Separate egg yolk and white. Keep the egg whites in the refrigerator.
In a bowl, whisk egg yolks. Add milk and sift in flour and baking powder. Mix well.
Take the egg whites from the refrigerator and whip up using electric hand mixer. As you mix, add granulated sugar, one tablespoon at a time. Beat the meringue until stiff peaks form.
In the bowl with egg yolk, milk and flour, scoop about 1/3 of meringue using a whisk and mix.
Then, pour the entire meringue into the mixture using a spatula and mix while trying not to crush meringue bubbles.

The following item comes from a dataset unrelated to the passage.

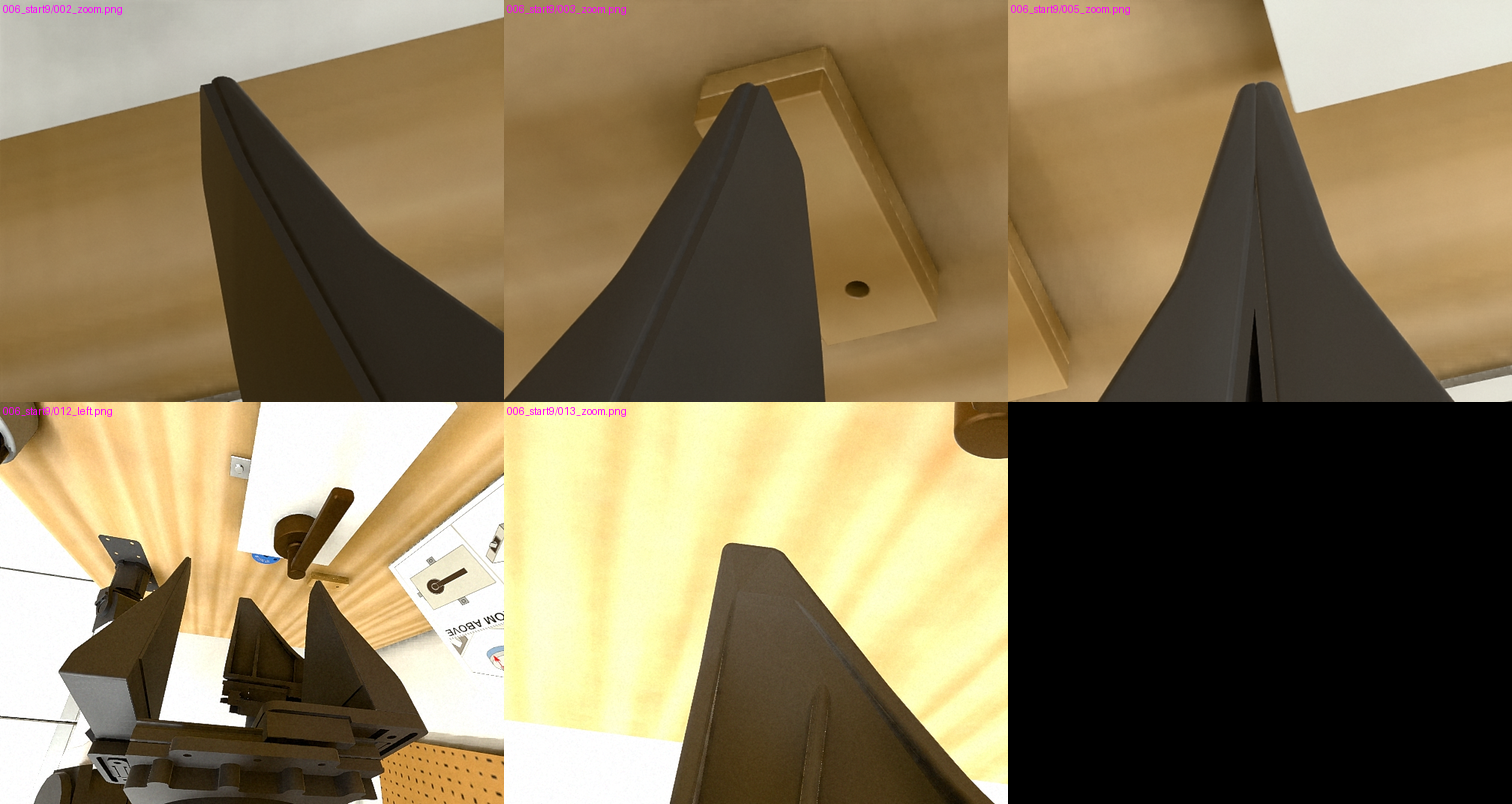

Heat up plenty of butter in a pan and melt over low heat. Make about 3.5-4 inch round with the pancake batter. Place plenty of batter on top to make a mountain-shape. This recipe makes three pancakes.
Over very low heat, cook for 7 minutes.
Wet the slotted spatula and carefully flip the pancakes.
Once flipped, add about a half of tablespoon of water into the pan and place the lid. Continue cooking for 7 to 10 minutes. Keep an eye on the pancakes while you wait, and keep adding ½ tablespoon of water when the water evaporates. Touch the side of the pancake and if batter doesn’t stick to your finger, it’s done! If you overcook them, they’ll shrink and won’t be as fluffy as you’d like.
Plate the pancakes and decorate them with powdered sugar, whipped cream, strawberries, and a mint leaf! Pour maple syrup if you’d like and enjoy!